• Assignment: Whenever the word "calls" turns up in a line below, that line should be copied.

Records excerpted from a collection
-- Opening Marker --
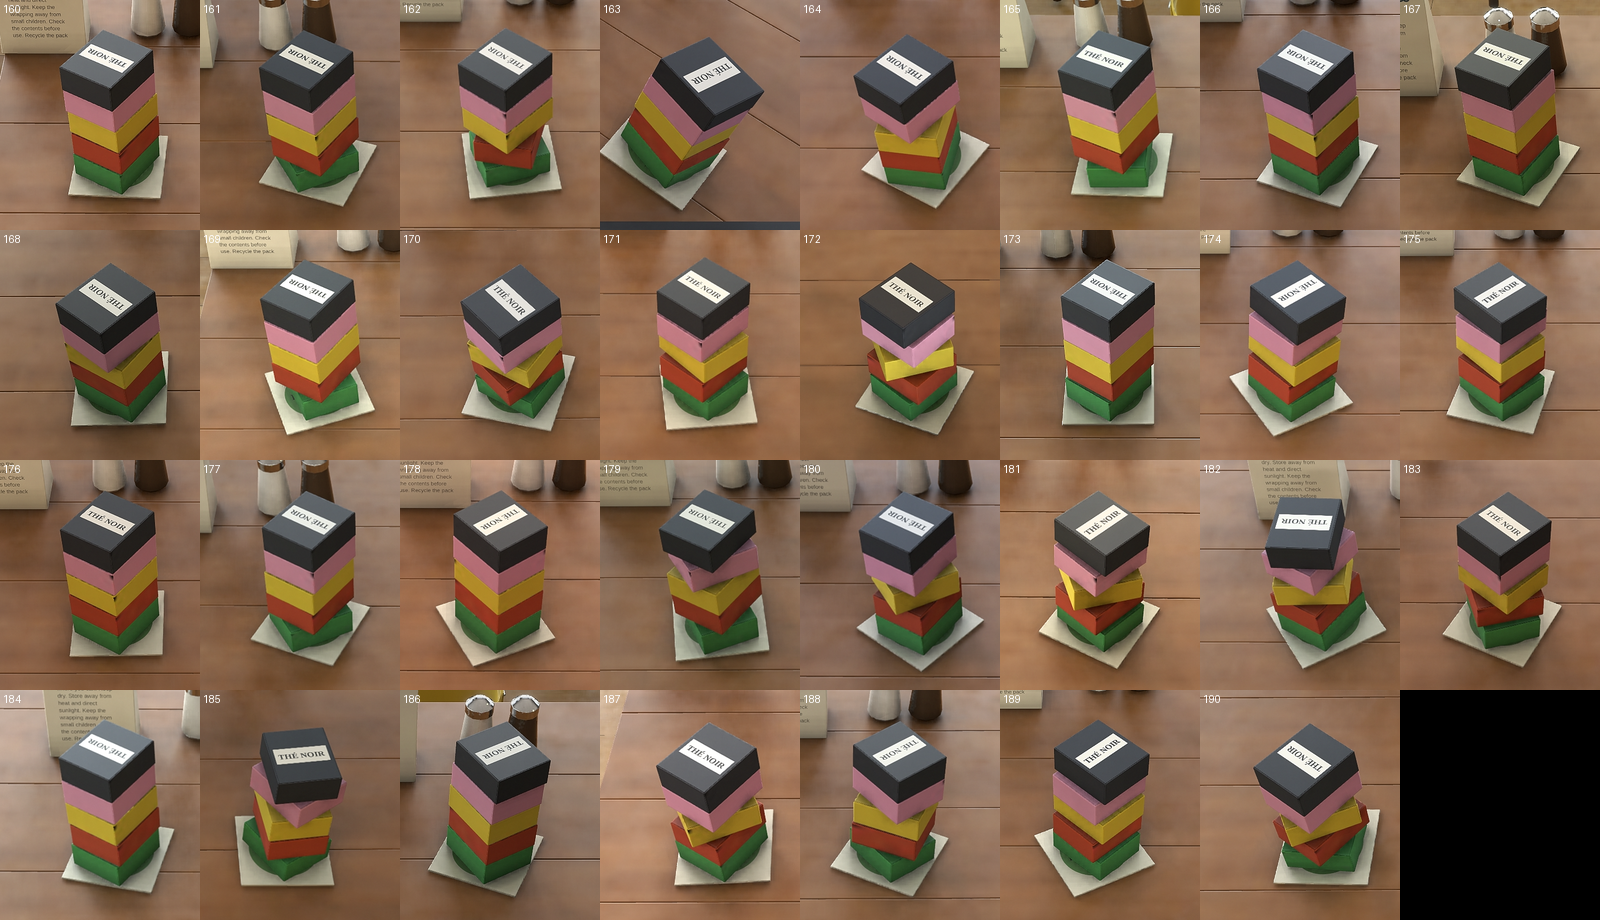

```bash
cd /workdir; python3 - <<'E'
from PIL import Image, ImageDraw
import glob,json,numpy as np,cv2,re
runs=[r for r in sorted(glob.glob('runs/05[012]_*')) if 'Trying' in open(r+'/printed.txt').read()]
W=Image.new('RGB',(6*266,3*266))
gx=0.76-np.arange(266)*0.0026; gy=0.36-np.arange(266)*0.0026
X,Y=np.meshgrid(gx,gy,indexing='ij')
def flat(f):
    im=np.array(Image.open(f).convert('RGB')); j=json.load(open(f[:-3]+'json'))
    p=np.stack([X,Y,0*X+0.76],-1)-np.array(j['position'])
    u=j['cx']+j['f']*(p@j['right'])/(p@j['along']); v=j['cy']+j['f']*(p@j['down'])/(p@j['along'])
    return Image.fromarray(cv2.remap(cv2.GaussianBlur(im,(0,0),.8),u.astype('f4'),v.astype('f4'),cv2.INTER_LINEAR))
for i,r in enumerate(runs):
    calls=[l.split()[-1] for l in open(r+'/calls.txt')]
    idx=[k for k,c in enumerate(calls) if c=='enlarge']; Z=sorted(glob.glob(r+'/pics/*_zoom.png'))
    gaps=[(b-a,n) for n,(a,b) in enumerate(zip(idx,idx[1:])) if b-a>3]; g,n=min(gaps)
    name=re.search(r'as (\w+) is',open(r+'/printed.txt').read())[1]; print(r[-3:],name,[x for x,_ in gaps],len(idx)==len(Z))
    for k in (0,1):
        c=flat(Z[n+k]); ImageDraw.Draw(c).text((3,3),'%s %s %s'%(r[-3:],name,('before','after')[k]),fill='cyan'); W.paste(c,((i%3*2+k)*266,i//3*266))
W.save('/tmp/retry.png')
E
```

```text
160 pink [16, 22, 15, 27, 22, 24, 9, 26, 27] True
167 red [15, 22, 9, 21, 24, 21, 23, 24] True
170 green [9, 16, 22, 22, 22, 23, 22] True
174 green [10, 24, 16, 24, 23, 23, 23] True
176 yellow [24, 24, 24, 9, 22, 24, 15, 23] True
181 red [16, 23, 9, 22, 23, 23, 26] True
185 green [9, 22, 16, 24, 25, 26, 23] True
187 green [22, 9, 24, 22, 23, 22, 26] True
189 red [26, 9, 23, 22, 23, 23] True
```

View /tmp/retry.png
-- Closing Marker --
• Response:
    calls=[l.split()[-1] for l in open(r+'/calls.txt')]
    idx=[k for k,c in enumerate(calls) if c=='enlarge']; Z=sorted(glob.glob(r+'/pics/*_zoom.png'))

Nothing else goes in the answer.